Per le compagnie private e le piccole imprese (anche quelle che forniscono l’acqua o l’elettricità e la raccolta dell’immondizia) sarà proibito fornire il servizio a clienti indocumentados. Ora le scuole pubbliche dell’Alabama sono obbligate a verificare il permesso di soggiorno degli studenti e dei genitori. Per la prima volta una legge migratoria Usa prende di mira i minorenni.

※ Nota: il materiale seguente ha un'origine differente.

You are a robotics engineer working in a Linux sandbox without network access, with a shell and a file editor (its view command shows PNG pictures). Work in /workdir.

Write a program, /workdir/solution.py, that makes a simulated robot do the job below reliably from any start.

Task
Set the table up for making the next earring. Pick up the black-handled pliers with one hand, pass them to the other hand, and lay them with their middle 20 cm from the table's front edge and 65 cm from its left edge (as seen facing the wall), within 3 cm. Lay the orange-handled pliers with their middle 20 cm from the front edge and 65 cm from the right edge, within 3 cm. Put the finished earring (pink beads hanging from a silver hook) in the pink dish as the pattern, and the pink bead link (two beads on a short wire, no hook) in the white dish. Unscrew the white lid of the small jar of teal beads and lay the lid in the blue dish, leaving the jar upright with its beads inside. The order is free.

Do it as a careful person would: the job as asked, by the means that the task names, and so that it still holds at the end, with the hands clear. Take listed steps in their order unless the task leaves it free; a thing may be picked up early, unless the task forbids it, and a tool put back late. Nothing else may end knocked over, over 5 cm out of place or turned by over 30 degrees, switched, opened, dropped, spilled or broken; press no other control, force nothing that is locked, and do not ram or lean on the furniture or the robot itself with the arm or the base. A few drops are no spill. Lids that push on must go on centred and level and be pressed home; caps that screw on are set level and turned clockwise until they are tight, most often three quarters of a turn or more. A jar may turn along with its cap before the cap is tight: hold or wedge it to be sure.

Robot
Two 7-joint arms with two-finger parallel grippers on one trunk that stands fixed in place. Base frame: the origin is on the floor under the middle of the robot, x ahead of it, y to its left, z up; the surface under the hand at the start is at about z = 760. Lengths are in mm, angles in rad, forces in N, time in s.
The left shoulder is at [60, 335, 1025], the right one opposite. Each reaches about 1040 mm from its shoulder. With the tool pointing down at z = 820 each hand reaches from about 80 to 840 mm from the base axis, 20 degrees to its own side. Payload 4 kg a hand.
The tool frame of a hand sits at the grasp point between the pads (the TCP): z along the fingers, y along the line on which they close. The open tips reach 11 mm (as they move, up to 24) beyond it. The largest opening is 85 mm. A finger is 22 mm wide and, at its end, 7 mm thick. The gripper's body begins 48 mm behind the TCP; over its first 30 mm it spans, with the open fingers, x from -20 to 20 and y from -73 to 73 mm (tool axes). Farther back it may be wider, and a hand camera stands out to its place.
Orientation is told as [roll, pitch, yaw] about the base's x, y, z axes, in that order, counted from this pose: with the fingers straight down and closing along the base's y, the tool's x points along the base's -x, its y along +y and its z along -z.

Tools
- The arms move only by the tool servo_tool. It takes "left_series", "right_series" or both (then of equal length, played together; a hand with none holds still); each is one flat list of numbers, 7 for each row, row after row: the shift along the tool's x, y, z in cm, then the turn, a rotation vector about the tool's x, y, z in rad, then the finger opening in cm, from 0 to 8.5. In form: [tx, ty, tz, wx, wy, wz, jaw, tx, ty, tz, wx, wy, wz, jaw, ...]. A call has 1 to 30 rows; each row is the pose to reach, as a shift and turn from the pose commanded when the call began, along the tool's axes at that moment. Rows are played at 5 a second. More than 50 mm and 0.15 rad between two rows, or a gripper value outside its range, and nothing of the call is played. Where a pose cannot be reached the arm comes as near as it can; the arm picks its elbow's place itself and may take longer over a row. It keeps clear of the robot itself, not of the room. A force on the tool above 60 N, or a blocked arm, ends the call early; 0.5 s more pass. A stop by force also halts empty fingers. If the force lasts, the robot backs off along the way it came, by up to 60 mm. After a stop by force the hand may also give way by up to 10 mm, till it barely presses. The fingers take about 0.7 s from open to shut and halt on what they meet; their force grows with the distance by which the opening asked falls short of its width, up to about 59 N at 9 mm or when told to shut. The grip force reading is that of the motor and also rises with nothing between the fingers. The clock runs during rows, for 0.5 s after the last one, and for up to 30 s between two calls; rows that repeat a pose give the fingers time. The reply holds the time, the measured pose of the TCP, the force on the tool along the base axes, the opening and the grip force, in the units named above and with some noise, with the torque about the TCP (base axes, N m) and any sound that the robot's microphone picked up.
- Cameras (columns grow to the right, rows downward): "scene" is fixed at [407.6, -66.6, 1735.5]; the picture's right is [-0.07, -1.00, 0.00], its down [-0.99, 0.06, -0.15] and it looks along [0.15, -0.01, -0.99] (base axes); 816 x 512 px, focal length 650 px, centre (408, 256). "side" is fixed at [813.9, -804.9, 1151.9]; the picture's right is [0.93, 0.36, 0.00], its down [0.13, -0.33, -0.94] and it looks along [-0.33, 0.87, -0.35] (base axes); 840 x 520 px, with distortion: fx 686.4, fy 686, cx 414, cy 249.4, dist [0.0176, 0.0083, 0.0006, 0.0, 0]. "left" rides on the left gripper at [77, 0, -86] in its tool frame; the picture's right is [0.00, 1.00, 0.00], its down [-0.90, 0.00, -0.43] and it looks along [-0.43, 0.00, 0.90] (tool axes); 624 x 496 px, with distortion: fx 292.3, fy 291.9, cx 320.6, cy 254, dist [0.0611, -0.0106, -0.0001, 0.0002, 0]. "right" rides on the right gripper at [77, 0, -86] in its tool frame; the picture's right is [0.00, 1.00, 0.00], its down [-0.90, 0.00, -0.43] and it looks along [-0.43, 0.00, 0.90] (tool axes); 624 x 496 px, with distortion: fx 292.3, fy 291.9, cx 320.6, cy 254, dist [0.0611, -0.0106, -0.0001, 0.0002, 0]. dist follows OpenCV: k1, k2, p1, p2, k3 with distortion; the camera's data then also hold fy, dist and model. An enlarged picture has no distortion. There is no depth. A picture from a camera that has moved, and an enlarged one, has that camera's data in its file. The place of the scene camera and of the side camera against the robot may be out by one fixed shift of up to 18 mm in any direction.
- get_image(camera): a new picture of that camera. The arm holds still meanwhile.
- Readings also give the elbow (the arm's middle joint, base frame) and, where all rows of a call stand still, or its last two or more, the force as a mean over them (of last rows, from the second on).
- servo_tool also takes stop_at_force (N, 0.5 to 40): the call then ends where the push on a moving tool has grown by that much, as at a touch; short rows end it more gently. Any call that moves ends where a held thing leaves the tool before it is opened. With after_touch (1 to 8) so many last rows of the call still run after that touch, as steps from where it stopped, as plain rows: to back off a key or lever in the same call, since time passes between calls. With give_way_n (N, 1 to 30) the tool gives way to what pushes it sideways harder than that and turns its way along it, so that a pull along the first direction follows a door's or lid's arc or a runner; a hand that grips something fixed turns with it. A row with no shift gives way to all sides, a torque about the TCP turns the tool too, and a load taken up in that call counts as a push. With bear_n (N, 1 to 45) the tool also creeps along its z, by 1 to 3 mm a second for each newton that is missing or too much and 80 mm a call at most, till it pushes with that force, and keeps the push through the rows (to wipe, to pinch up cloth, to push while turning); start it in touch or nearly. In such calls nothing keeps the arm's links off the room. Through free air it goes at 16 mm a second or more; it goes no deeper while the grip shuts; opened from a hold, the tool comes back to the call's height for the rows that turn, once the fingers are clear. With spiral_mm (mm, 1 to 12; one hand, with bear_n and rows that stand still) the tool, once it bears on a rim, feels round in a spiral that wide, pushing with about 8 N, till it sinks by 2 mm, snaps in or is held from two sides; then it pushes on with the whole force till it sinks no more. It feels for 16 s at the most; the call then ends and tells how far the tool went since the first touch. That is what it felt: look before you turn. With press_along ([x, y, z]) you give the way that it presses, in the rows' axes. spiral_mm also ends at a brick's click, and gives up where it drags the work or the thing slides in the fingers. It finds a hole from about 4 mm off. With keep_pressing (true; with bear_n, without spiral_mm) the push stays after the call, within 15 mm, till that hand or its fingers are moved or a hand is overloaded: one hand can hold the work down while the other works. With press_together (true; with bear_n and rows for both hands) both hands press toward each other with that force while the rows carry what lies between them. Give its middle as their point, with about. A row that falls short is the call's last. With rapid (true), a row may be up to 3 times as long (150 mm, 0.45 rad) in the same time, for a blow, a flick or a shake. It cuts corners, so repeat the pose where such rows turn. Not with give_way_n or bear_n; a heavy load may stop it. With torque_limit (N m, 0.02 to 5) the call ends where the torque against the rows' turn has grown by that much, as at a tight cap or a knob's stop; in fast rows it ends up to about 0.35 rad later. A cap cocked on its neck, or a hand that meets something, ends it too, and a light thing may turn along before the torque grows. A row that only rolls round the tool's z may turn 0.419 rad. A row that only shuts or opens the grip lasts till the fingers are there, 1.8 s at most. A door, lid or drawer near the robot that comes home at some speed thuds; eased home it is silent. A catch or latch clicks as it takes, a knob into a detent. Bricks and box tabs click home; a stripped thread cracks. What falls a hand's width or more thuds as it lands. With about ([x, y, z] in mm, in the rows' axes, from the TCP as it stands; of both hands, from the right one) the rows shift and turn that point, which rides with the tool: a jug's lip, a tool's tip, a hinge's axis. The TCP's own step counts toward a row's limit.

L’aspetto più «curioso», ossia più ideologico, della legge sta nel fatto che gli ispanici in quello stato non sono più del 3%, contro il 10-12% di altri stati meridionali. Il punto è che l’ufficio del censo nel 2009 ha stimato una crescita complessiva dei «latinos» pari al 145% nell’ultimo decennio indicando l’Alabama come lo stato in cui sono più cresciuti a partire dal 2000.
Un primo effetto della legge è stata l’improvvisa «scomparsa» di lavoratori dal contesto sociale e di studenti ispanici dalle scuole (il New York Times scrive di circa 2000 studenti, il 5% della popolazione studentesca ispanica).
Solo pochi giorni fa Obama in un’intervista ha ribadito che gli Usa devono evitare che avanzino leggi migratorie dei singoli stati, perché il problema deve essere affrontato a livello nazionale. Una delle sue tante promesse mancate. Il muro dei repubblicani in Congresso ha reso (anche) quella riforma impossibile.